Recently we’ve seen what big, centralized social media has been trying to get into the NFT game little by little. It’s all very Web2, but that’s to be expected, the industry’s not going to give up its darlings but we can still benefit from it.
Twitter recently announced the ability to display market listings for NFTs directly in tweets, which makes it easier to buy and sell art directly through tweets. This isn’t that big of a game changer, but it may open up other opportunities such as galleries where listings can be easily accessed, or other social media platforms doing something similar.
The benefit of these listings is that it pulls data directly from the partnered marketplace along with the NFT artwork while providing a direct link. This takes some of the guesswork out of posting a listing into a tweet, which could make it even easier for smaller NFT artists trying to spread the news about their art to their communities.
Right now, Twitter is only partnered with four different marketplaces: Magic Eden, Rarible, Dapper Labs, and Jump.trade.
This feature follows Twitter adding NFT profile pictures, which allowed users to use their NFT artwork as their profiles in “soft hexagon” images, but they couldn’t sell them on markets. Recently, Instagram also began offering NFT galleries to users to show off their NFTs as well, automatically attributing the creators and collectors of the NFTs.
This slow integration of NFTs into social networks may help popularize them, even though it’s a mixture of Web2 and Web3 technologies. NFT artists are just like every other creator, they need to get the word out, and communicating with the people who collect and buy their artwork is paramount to keeping their projects alive – and in some cases their livelihoods.
Attribution of artwork, especially NFT collections, is particularly important because it routes potential audiences back to creators. One thing that happens consistently on social media is that artwork is constantly copied and sometimes attribution is lost.

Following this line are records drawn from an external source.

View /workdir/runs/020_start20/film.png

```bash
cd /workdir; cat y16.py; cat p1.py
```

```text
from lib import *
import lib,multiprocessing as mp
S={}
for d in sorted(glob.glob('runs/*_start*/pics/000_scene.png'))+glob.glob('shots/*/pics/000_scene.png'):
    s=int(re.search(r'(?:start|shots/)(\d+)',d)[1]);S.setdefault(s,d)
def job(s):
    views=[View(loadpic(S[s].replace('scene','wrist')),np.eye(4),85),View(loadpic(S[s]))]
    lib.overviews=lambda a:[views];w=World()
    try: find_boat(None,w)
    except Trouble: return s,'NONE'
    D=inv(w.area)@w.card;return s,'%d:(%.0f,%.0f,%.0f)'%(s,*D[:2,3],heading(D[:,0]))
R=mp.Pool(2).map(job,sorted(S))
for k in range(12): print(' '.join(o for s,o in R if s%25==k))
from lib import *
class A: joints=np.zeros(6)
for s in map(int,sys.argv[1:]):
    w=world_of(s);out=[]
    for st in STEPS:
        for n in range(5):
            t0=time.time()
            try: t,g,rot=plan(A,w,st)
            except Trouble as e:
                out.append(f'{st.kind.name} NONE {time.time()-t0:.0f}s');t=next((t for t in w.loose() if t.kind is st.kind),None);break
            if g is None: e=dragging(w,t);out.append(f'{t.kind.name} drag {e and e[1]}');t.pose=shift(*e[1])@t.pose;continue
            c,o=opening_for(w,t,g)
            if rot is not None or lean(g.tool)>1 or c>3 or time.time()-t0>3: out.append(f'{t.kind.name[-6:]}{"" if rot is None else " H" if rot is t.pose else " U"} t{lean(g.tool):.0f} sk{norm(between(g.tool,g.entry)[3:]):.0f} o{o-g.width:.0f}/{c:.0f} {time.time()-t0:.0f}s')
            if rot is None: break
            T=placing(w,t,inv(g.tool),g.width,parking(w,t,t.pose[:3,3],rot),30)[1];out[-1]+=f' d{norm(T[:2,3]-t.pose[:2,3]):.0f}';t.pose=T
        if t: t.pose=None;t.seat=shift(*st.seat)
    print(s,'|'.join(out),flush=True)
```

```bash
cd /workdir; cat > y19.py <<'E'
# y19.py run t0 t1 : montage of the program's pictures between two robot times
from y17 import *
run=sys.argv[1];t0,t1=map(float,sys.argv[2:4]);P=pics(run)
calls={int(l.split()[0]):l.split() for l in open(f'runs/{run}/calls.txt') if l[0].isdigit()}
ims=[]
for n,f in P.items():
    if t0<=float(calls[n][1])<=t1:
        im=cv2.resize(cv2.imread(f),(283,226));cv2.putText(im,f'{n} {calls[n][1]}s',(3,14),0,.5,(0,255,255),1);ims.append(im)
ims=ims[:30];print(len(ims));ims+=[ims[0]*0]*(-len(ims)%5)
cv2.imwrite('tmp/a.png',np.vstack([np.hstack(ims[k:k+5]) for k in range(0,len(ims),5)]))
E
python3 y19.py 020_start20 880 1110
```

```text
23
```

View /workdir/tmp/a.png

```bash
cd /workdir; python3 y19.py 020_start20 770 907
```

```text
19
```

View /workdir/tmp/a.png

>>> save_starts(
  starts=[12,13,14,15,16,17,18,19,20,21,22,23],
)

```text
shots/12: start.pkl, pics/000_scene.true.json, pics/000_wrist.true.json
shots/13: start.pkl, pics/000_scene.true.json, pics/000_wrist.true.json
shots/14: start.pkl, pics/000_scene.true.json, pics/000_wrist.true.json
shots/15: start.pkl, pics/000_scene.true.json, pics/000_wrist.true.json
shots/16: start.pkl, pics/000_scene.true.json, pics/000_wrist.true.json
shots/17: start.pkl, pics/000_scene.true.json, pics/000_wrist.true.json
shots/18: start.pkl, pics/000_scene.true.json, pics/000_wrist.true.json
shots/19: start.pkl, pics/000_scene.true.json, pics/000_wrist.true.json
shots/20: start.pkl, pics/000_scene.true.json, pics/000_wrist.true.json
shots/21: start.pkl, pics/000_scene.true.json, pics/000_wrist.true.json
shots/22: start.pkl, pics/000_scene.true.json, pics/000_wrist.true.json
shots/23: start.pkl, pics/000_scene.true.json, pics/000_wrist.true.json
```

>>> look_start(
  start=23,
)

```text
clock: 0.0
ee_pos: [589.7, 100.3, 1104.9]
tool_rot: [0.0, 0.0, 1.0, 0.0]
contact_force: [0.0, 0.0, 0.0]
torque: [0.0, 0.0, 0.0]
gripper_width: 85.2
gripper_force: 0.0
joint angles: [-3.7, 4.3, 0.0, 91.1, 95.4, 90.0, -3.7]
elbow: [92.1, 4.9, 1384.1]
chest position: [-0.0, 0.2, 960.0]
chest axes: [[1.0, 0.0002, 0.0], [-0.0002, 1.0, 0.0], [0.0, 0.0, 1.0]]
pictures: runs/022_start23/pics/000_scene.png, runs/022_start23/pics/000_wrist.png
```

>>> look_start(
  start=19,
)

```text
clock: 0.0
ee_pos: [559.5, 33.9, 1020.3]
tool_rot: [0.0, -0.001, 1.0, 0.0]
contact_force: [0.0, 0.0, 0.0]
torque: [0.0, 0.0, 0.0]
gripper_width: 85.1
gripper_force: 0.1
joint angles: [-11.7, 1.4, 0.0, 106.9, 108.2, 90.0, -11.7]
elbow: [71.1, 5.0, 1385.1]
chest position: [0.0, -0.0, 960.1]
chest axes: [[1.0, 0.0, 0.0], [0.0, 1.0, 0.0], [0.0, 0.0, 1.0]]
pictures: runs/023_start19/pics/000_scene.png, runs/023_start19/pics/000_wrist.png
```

Having the chance for NFT collections to maintain that signature and loop back to the original artist or collection and for the owner of the NFT to be able to show off their connection is just another “hey look at me!” adds just another point to the art economy.
Many NFT creators already use social media to get the word out, as it were, and have established communities on Twitter, Instagram, Facebook, and more. These different platforms beginning to embrace NFTs shows that there’s an increasing adoption in the mainstream for them paving the way for their future.
This means that now is a great time to get in. If you haven’t bought an NFT yet, you could check out FreeRossDAO’s current Grow In the Dark Genesis Mintpass NFT, which features an original 1/1 black and white still from Ross Ulbricht’s animation that was purchased by the DAO during the Bitcoin22 auction.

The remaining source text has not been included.